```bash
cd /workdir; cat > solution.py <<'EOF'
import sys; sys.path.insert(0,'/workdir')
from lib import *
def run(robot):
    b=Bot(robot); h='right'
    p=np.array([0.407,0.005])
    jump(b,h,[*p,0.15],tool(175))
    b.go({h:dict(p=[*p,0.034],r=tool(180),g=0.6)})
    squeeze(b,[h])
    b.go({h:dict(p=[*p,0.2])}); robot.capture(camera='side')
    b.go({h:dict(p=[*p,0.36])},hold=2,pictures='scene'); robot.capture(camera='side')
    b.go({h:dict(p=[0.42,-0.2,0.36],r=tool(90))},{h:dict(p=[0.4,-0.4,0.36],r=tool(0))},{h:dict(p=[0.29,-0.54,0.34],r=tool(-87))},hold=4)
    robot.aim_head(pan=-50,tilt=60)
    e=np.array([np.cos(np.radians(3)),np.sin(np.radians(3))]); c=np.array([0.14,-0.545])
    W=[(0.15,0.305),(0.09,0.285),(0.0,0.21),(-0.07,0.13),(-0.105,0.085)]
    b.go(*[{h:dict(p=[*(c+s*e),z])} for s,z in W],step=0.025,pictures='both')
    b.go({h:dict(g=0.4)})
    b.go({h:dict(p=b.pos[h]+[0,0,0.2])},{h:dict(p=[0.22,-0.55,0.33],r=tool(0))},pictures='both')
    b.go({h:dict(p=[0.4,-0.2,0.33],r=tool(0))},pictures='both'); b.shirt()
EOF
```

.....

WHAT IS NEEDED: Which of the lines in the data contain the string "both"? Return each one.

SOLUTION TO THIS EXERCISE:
    b.go(*[{h:dict(p=[*(c+s*e),z])} for s,z in W],step=0.025,pictures='both')
    b.go({h:dict(p=b.pos[h]+[0,0,0.2])},{h:dict(p=[0.22,-0.55,0.33],r=tool(0))},pictures='both')
    b.go({h:dict(p=[0.4,-0.2,0.33],r=tool(0))},pictures='both'); b.shirt()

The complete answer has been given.